As I walked out of town in
the already very warm morning sun at 9am, a motorist
coming out of his driveway smiled at me and said "I
hope you've got plenty of water". It was going
to be a "scorcher". I was still following the
Offa's Dyke Path and the early walking was across
farmland next to the River Wye, before it turned
inland along some shady forest paths, which were
most welcome. Along this section, I was caught
from behind by a big and strong guy, my age, who was
also on a multi-day hike and had a pack bigger than
mine. We ended up walking together for a large
part of the day. Rob is a semi-retired nuclear
physicist, who spends much of his time these days
hiking long-distance trails on the continent.
He told me that he considers his average walking
speed to be 6kph, a lot faster than mine, but he
slowed to help the conversation. The Path
continued to pass through alternating farmland and
woodland, climbing and then descending into lovely
rural valleys and passing through tiny villages.
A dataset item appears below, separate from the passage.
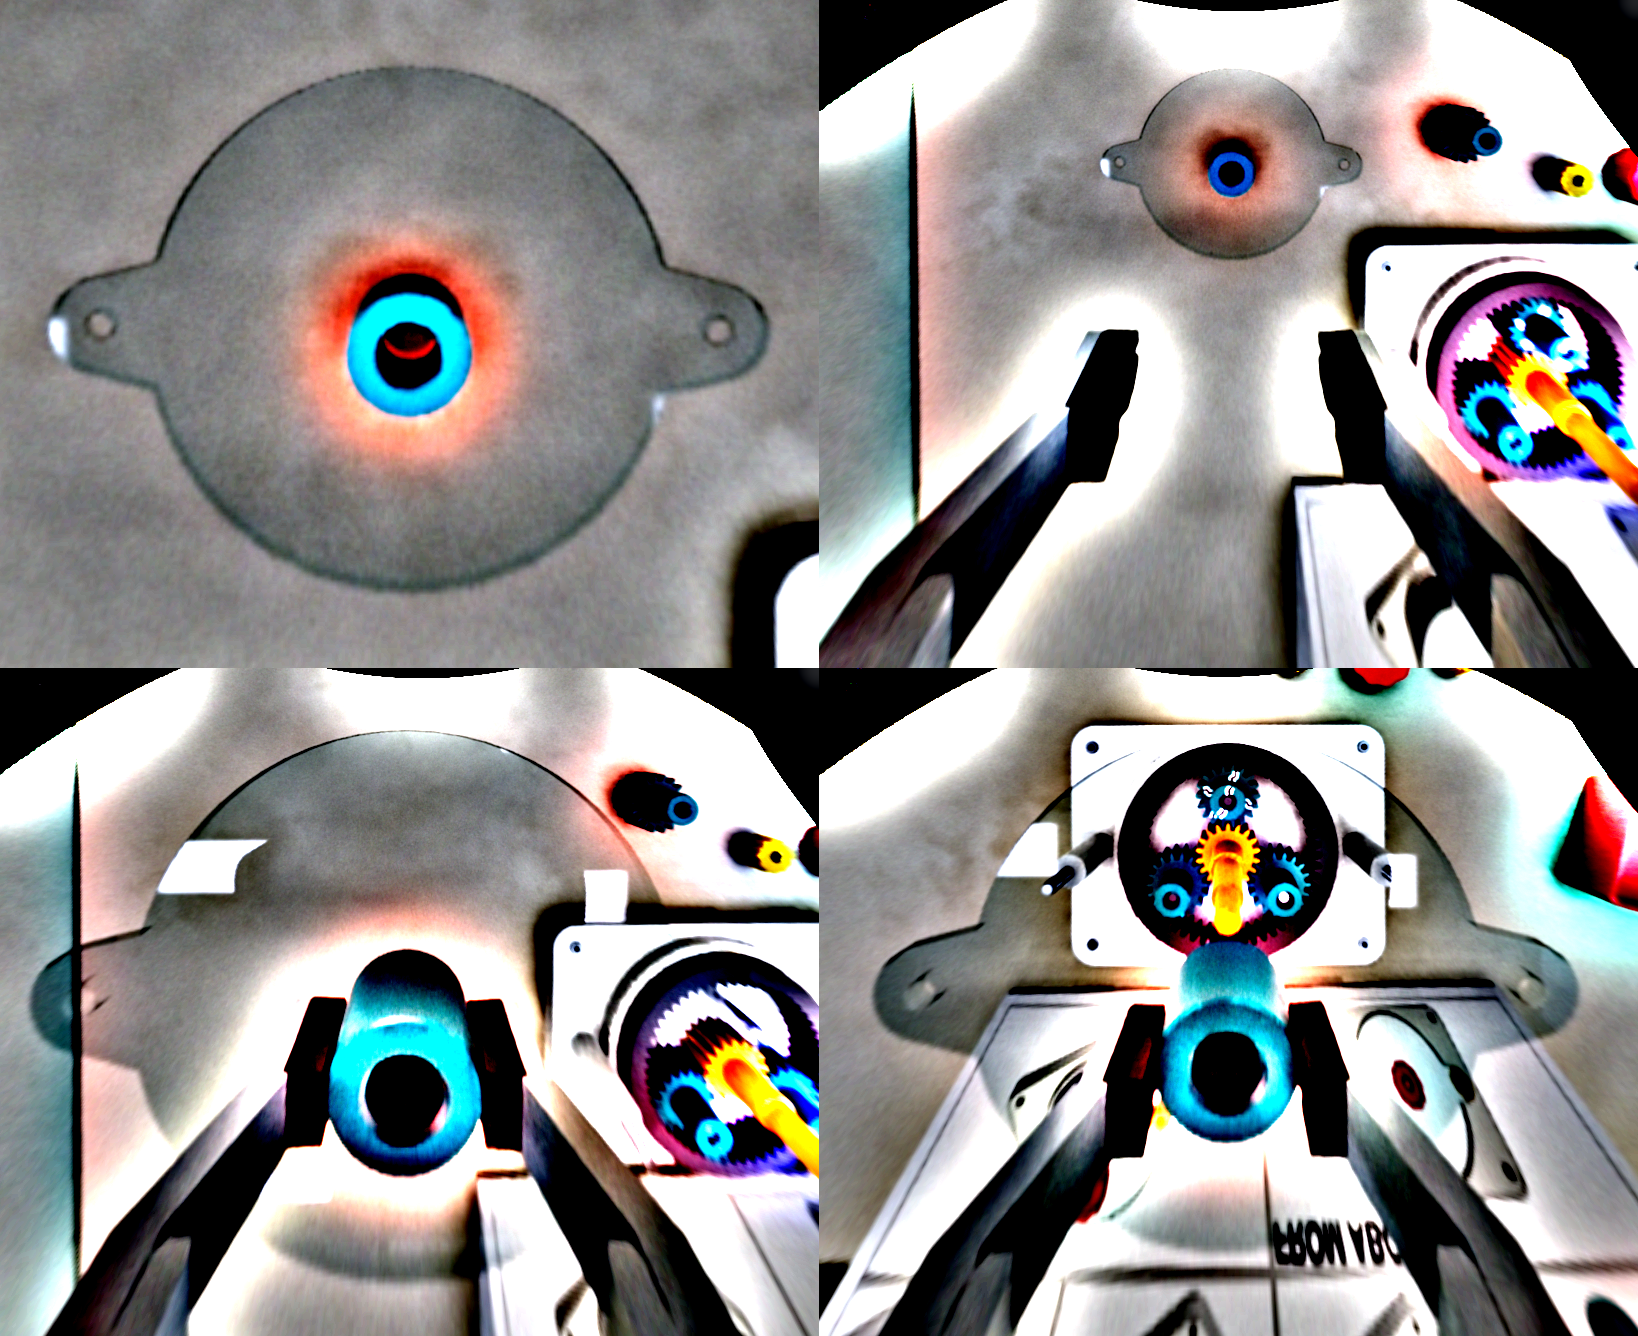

Beautiful country, but sweaty walking. We
stopped for lunch at 1:30pm in the only pub in the
little village of Gladestry where I ordered the
Sunday roast which, for £7.50, was an incredible
feast comprising a main plate piled with roast beef,
potatoes, and Yorkshire pudding, and two smaller
plates piled high with vegetables of many
descriptions. I made a valiant effort, but
couldn't quite manage the last bit of cauliflower
cheese, which Rob demolished. All the time I
was downing tin after tin of Diet Coke to rehydrate
after the hot morning. I pretty much waddled
out of that pub, and didn't embrace the solid climb
up onto the 400m high Hergest Ridge, but the views
from this semi-moorland and the many ponies and new
foals revived me.
We walked on to the town
of Kington, where we found a small supermarket and
had some afternoon tea and more drinks before
parting company, with Rob planning to stay at a
nearby campground. Even though it was 4pm and
I was tired, I needed to go further or I would fall
behind the schedule I need to keep if I'm to finish
and make my flight back home. There was
another solid climb out of Kington and it was still
warm, but I made steady progress along the path
which actually went along the top of a section of
the 1300-year-old Offa's Dyke that was still clearly
visible, for quite a while.
Around 7pm I began looking
for somewhere to camp as the path passed through a
small wood near the crest of the hill. I
couldn't find an ideal spot and eventually climbed
over a barbed wire fence to a small patch of cleared
pasture that seems unlikely to concern anyone and
set up camp. After a quick dinner of canned
rice-cream and canned peaches (note to self: get a
plastic spoon to carry) I updated my diary and
retired. It really has been a magic day,
despite the heat, with extensive views across the
lush green Welsh borders countryside and lovely path
to follow. Touch wood, the feet weren't quite
as bad today. Maybe there's a light at the end
of the tunnel.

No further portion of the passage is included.